Back in the comments on the post about Venezuela’s electricity crisis, Scott expressed surprise at the claim that the Venezuelan economy has grown like gangbusters since 2002. “Has growth really been that dramatic?” he asked. “It doesn't square with a lot of what you read about Venezuela.”
In point of fact, growth really has been that dramatic. Last year, there was a back-and-forth between Francisco Rodríguez and Mark Weisbrot about the accomplishments of the Bolivarian Revolution. There was an slight pin-angel quality to their dispute. Rodríguez’s data on spending shares and literacy changes were fairly incontrovertible. Their dispute over inequality hinged over the treatment of zero-income households, but even if you throw them out of the sample you get generally stagnant inequality, which is less than revolutionary.
Similarly, the two argued about the extent of poverty reduction, but Rodríguez’s point was that the Bolivarian Republic had done a lousy job of reducing poverty given the extent of economic growth, not that it had failed to reduce poverty. In short, the dispute hinged on whether the country deserved a mulligan for the oil boom. Rodríguez wanted to grade the government on a curve, Weisbrot didn’t.

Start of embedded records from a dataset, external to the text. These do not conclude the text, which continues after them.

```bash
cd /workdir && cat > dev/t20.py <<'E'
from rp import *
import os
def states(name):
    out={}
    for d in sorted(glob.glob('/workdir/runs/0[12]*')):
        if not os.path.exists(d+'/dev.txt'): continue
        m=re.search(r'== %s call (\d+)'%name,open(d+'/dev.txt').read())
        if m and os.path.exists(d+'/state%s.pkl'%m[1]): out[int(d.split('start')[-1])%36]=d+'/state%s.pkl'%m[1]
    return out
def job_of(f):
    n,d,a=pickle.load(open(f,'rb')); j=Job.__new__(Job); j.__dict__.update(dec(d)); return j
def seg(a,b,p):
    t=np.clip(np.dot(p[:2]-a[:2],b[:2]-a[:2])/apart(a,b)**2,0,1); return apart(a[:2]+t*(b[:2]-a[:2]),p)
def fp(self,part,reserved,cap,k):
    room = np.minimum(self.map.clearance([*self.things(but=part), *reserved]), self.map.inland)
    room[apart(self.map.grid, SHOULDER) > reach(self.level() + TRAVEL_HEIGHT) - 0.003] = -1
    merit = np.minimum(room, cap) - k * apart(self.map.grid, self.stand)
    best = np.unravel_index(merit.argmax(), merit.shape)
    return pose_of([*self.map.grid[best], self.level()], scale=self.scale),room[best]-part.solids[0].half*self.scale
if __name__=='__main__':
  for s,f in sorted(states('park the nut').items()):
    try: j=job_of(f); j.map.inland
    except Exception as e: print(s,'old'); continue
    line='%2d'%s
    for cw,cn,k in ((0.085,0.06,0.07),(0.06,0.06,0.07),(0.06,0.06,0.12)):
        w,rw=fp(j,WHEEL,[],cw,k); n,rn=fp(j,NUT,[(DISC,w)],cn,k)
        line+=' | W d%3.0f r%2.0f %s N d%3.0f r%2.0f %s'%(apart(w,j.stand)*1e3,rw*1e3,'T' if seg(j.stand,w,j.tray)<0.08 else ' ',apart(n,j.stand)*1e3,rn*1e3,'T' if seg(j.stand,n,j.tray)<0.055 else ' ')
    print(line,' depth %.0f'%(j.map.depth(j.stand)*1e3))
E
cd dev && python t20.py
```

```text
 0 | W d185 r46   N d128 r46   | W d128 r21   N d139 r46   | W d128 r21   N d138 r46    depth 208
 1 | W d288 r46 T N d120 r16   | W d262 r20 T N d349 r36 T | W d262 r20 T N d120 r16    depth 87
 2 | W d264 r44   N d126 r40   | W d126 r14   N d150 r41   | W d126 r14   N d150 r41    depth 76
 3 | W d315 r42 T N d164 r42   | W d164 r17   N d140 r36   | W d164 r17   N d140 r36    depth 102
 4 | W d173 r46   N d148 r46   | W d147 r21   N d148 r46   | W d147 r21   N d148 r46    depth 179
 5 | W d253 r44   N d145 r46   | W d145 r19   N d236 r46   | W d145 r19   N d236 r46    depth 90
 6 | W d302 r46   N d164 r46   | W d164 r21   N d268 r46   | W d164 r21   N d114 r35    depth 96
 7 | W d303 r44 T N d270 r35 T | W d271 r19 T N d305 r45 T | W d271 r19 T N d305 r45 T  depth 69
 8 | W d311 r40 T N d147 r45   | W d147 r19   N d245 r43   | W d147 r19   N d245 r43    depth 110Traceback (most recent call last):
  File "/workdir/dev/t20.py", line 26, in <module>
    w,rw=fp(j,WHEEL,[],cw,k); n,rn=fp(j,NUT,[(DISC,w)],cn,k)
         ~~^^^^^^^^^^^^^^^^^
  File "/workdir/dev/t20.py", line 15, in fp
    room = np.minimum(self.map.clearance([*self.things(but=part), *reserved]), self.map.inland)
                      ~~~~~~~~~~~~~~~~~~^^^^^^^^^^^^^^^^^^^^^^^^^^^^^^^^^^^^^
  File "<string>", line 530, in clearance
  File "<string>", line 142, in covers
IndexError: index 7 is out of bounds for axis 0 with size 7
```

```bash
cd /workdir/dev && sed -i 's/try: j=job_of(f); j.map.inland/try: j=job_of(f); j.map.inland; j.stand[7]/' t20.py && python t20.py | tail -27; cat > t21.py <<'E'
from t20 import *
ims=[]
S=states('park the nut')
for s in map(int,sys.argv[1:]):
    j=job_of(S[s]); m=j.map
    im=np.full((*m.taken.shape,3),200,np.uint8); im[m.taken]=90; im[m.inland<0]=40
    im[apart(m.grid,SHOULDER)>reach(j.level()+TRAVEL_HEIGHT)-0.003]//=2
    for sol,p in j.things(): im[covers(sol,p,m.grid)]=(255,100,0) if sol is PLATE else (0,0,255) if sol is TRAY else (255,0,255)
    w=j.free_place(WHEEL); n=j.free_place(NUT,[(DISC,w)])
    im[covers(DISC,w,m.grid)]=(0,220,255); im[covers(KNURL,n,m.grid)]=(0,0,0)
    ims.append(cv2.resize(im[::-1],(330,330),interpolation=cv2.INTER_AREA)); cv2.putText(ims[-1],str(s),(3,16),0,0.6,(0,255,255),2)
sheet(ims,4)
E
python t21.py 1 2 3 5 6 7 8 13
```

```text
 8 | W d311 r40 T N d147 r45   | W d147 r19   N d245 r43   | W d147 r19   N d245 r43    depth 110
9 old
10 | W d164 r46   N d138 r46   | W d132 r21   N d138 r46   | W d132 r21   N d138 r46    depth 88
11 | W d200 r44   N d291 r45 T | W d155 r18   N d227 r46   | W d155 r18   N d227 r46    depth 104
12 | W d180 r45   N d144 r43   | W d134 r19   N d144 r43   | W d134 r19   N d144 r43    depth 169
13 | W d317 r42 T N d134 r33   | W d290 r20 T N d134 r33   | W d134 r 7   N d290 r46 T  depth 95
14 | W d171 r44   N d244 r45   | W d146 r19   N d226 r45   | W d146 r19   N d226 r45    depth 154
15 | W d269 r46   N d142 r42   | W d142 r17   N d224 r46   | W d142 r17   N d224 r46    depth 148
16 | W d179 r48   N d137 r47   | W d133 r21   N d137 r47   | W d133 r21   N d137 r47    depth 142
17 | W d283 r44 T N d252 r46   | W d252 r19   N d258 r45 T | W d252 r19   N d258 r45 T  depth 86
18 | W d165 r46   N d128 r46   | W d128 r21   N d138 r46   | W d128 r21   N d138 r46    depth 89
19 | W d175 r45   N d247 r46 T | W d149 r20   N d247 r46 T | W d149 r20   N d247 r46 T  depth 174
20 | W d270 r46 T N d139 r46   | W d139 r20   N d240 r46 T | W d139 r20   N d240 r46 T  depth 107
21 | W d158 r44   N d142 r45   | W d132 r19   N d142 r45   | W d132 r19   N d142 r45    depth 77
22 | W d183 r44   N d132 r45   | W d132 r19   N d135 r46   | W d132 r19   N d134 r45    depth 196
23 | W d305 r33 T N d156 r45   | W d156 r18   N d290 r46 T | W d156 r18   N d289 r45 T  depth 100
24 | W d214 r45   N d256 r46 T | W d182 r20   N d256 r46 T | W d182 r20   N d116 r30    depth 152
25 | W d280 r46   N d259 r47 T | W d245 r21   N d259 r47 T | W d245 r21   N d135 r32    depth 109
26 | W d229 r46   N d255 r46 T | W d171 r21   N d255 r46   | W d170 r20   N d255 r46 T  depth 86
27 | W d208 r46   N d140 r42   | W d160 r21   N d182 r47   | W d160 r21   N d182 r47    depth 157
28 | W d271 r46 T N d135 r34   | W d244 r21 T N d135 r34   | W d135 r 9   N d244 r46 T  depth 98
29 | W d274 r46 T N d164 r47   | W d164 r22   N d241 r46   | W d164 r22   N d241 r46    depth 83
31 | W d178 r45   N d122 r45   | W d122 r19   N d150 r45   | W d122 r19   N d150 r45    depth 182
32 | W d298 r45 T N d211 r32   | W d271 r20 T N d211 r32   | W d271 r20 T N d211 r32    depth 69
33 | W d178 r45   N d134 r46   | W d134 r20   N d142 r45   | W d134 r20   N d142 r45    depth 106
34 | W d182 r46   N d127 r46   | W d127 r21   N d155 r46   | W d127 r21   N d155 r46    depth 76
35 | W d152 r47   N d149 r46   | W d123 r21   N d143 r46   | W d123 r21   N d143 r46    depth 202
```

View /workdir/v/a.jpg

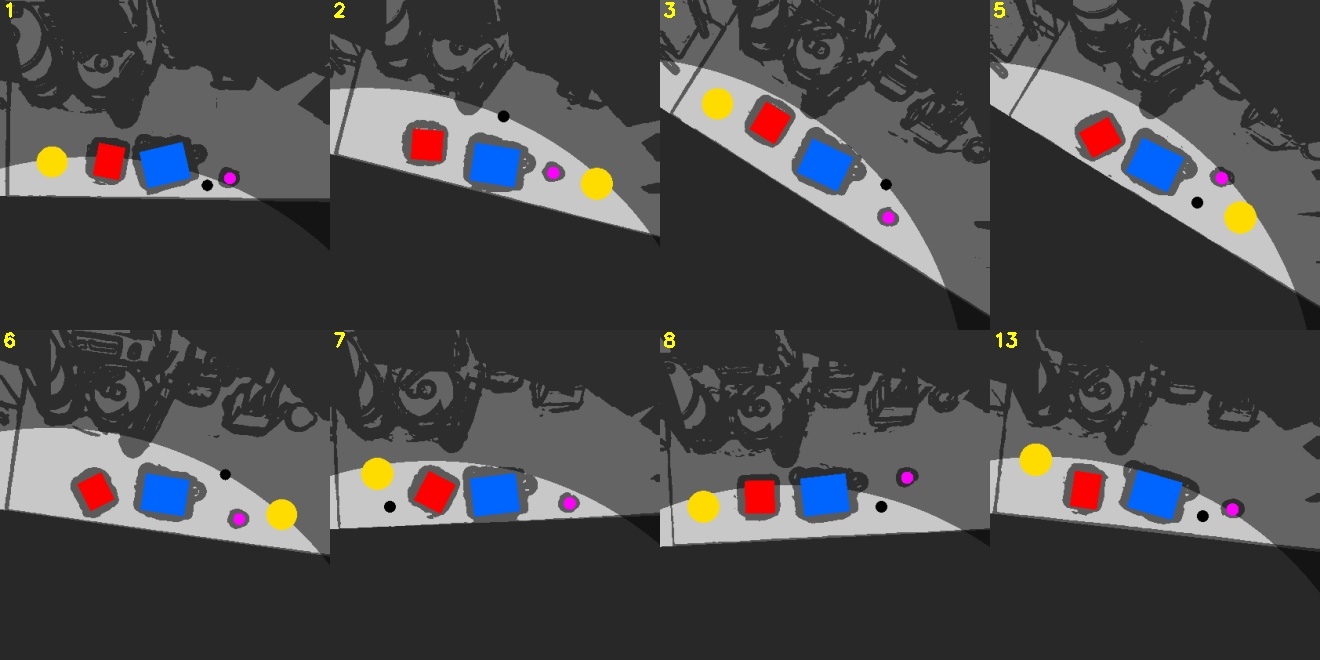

So how big was the oil boom? Big. Real GDP doubled between its nadir in the first quarter of 2003 (when the national oil company tried to overthrow the government) and the second quarter of 2008. From a base of 100 in 2003, real private consumption leapt to 115 in 2004, 133 in ’05, 157 in ’06, 187 in ’07, and 202 in 2008. Even the inequality measures that include zero-income households remained basically unchanged over this period (with a weird spike in 2005), indicating that the consumption boom was pretty well spread. Poverty dropped from a peak of 55% in the second half of 2003 to 26% by the beginning of 2008; extreme poverty fell from 25% to 7% over the same period. To be fair, the reduction in 2007 is really hard to measure, since the poverty basket uses official prices, and most staples have been rationed at the official price since then. (Although Mickey-D’s has not been affected, as best as anyone can tell me. Ditto most private markets. Weird sort of socialism, that. But I digress.)
There is some evidence that the boom bypassed the poorest of the poor: The percentage of underweight babies born in Venezuela, for example, increased from 8.4 percent to 9.1 percent between 1999 and 2006. During the same period, the percentage of households without access to running water rose from 7.2 percent to 9.4 percent, and the percentage of families living in dwellings with earthen floors multiplied almost threefold, from 2.5 percent to 6.8 percent. On the other side of the ledger, infant mortality dropped from 21.4 per 1000 live births in 1998 to 18.5 in 2003 and 14.2 in 2006, while the number of primary care physicians in the public sector rose twelvefold. That said, the above is a red herring for the purposes of this post: the point is not that the Bolivarian Revolution has been less than revolutionary; the point is that the country underwent a huge boom in 2002-08, and that boom trickled down to the bulk of the population, if not necessarily the poorest.
The boom certainly translated into jobs. Formal-sector employment grew 42% from 4.53 million in 2003 to 6.45 million in 2008; informal employment stayed basically unchanged, drifting up from 4.99 million to 5.02 million. Public employment outpaced private, growing from 11.6% of total employment (formal and informal) to 16.6%, but since my readers are smarter than Michael Steele, they recognize that a job is in fact a job.
So, jobs, incomes, consumption, all way up. Not as far up as in places that handled the hydrocarbon boom better, like Alberta or Trinidad or Bahrain, but still way up. Which leaves me curious. Scott, what did you read that left you with a different impression of economic conditions in Venezuela over the last half-decade?